The great Mexican director is in England to pick up a BFI fellowship – and buy a haunted house. He talks gods, ghosts, monsters and almost being destroyed by the Weinsteins

When Guillermo del Toro goes to the cinema, he buys three seats. “I’m an expansive fellow,” he says, occupying one end of the sofa in the library of a London hotel. “Between the popcorn and my elbows and my girth, I need more than one seat. But I also like the feeling of being in company and yet alone. Everyone says how great the cinema is as a collective experience, and I agree. At the same time, I enjoy it the most when it’s not packed. I like being semi-alone.”
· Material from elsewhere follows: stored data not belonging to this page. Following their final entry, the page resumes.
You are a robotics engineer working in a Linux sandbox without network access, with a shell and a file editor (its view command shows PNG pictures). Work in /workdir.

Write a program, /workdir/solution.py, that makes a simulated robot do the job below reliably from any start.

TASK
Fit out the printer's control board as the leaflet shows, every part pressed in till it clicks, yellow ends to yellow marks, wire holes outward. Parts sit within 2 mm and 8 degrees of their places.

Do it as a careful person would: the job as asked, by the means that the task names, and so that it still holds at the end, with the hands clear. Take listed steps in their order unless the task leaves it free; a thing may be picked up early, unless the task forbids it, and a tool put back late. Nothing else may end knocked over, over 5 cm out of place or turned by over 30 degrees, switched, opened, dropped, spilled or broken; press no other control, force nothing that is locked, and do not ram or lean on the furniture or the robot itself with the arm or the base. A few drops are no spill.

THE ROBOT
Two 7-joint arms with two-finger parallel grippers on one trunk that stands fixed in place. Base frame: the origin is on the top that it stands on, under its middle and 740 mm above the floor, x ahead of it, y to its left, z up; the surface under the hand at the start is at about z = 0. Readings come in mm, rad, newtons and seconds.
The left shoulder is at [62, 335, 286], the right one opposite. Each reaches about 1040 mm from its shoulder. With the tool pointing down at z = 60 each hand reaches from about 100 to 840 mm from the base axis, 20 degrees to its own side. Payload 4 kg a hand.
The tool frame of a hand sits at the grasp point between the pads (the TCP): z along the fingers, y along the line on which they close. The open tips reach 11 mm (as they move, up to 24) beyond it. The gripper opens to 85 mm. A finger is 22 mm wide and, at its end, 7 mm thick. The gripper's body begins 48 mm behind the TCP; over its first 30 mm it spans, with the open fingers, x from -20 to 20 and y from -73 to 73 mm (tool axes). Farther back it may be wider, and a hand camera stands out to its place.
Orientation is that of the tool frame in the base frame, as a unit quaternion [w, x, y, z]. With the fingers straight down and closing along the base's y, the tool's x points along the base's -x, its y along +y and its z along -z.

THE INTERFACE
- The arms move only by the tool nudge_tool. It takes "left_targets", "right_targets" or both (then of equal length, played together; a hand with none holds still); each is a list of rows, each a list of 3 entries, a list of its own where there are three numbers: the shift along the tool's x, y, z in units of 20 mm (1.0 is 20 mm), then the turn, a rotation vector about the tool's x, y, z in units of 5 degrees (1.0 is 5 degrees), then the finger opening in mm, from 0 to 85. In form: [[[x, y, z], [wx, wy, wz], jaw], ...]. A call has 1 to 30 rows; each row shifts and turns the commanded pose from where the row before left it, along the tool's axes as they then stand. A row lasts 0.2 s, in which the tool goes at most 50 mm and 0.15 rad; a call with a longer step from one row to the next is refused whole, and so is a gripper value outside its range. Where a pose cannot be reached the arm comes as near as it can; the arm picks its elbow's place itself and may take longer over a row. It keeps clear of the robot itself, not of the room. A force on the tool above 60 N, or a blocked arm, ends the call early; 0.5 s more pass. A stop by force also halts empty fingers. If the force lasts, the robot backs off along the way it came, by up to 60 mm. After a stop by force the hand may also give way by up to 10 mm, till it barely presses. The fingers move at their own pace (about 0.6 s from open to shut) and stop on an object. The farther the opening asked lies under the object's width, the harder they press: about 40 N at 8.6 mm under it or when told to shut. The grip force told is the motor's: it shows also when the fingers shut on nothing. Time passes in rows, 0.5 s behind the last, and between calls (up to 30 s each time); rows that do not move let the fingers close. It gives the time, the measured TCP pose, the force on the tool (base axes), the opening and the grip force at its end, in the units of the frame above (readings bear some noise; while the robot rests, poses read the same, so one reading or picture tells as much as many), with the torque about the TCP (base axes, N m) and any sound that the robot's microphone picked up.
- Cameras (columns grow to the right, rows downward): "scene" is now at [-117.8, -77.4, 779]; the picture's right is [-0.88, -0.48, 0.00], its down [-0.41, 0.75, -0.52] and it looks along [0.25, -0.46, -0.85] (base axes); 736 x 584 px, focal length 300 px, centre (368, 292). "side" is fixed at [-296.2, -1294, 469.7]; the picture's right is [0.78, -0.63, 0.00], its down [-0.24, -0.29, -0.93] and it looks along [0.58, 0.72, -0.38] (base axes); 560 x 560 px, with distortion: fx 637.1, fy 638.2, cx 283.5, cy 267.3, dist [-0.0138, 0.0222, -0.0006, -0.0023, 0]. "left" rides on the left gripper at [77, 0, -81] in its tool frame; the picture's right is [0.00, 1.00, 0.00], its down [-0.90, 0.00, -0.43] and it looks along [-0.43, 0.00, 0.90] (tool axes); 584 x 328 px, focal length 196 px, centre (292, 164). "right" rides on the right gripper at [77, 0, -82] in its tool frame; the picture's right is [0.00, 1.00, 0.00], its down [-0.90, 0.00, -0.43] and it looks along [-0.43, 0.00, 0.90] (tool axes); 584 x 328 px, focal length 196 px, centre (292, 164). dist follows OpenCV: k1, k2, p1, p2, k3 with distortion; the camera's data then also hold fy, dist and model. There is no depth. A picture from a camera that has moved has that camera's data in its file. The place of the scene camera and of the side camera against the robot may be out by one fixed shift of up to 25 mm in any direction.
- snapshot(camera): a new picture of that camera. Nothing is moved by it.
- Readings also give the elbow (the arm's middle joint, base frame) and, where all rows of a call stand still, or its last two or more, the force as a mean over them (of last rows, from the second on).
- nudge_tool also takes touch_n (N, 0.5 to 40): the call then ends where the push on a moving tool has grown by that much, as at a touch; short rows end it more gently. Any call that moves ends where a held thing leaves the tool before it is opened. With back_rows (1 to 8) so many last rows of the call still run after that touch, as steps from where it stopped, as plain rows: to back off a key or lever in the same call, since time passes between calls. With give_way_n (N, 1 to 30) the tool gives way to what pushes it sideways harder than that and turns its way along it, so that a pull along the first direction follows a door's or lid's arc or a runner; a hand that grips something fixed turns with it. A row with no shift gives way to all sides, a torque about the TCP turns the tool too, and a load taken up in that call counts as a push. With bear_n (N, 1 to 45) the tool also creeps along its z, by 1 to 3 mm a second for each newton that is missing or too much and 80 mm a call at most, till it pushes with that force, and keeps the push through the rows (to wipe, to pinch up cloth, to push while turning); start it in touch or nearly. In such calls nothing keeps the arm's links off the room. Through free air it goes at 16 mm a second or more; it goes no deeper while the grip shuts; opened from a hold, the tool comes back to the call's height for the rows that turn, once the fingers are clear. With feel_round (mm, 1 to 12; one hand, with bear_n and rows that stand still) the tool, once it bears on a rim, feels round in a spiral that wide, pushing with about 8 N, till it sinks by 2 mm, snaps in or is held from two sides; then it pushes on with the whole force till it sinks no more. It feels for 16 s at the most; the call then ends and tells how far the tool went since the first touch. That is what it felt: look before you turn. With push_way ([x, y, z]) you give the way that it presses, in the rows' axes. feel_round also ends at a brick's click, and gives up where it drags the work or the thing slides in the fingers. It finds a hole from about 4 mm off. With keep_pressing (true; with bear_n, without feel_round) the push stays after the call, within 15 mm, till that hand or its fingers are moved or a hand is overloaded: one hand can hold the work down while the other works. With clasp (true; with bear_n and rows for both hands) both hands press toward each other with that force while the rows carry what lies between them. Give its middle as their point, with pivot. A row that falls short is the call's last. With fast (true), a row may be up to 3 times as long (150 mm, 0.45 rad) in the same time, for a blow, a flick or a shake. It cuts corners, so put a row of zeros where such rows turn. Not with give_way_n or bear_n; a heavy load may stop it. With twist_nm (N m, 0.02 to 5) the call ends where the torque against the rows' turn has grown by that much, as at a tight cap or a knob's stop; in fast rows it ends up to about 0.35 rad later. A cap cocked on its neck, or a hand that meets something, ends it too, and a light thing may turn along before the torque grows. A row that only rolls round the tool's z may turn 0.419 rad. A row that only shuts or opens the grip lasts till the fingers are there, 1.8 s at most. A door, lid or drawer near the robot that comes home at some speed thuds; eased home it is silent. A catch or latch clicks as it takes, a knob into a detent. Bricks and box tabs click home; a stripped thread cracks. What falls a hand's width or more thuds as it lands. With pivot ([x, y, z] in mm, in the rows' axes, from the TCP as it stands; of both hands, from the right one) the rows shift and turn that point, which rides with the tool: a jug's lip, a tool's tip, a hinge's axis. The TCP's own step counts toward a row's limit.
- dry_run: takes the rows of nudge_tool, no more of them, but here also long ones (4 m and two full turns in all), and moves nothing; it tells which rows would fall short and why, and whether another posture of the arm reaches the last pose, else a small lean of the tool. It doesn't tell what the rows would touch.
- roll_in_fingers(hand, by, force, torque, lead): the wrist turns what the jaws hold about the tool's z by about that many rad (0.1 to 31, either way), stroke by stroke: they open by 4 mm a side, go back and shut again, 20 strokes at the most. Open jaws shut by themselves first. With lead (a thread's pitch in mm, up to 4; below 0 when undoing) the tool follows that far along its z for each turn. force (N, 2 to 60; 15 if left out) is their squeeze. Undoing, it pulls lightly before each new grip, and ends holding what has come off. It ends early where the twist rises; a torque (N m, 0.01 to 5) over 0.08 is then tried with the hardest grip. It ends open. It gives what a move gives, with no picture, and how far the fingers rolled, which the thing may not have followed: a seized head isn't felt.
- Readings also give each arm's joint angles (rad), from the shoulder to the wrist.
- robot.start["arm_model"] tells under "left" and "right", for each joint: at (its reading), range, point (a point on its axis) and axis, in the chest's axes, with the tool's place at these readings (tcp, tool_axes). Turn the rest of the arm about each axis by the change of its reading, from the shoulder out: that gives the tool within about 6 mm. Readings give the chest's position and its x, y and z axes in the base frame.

Those vacant seats must come in handy, too, if there are any ghosts in the vicinity. Ghosts and Del Toro go way back. The multi-Oscar-winning director was 11 when he first sensed a spectral presence at his family home in Guadalajara, Mexico. He insists this was his late uncle, who, before his death, had promised the young horror buff that he would pop back and tip him off if there were anything on the other side. Del Toro later heard a persistent sighing in his dead uncle’s room – a detail that inspired Santi, the sighing ghost-boy in The Devil’s Backbone, his 2001 horror set during the Spanish civil war. Decades later, when Del Toro was in New Zealand scouting locations for The Hobbit (which he co-wrote), his hotel room was filled with the cacophonous uproar of a murder in full swing, audible in a kind of surround-sound. And though there was no ghost as such when he stayed in an early-19th-century hotel in Aberdeen while filming Frankenstein two years ago, he felt “an oppressive vibe” about which he duly live-tweeted to his two-million-plus followers. Currently, he is looking to buy a haunted house in the UK. Presumably via Frightmove.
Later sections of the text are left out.